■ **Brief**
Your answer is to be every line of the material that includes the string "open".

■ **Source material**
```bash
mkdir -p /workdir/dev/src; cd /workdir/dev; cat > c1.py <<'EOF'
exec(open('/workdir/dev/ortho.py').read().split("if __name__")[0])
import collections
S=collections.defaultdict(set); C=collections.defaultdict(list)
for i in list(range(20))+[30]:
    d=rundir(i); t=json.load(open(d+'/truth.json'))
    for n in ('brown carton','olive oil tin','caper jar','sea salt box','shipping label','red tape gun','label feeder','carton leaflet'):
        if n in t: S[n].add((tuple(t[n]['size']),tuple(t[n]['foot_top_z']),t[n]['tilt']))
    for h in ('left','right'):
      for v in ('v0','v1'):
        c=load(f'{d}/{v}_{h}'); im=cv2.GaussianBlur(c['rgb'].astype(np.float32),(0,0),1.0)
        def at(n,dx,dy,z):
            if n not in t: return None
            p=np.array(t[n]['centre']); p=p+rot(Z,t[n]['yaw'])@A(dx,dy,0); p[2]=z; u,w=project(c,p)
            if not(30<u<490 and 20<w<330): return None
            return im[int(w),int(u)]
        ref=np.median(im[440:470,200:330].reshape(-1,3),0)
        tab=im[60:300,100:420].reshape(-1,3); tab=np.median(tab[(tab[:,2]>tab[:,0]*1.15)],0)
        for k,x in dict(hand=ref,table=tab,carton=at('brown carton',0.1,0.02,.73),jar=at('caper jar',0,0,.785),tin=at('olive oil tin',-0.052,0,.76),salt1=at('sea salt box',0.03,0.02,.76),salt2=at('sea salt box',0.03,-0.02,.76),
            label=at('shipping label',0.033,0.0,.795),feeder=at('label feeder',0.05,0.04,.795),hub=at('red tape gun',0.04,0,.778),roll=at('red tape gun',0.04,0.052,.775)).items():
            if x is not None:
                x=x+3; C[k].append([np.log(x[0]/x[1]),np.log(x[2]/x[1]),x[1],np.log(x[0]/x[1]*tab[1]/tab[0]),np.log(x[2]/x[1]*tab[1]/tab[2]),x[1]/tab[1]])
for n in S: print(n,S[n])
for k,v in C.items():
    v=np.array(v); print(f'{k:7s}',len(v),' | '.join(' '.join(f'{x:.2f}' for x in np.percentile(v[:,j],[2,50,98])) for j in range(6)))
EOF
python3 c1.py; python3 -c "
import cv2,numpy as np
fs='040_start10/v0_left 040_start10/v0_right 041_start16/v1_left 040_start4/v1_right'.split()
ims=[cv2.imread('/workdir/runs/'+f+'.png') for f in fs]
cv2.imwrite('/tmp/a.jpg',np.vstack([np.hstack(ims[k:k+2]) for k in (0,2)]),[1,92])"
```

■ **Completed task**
exec(open('/workdir/dev/ortho.py').read().split("if __name__")[0])
    d=rundir(i); t=json.load(open(d+'/truth.json'))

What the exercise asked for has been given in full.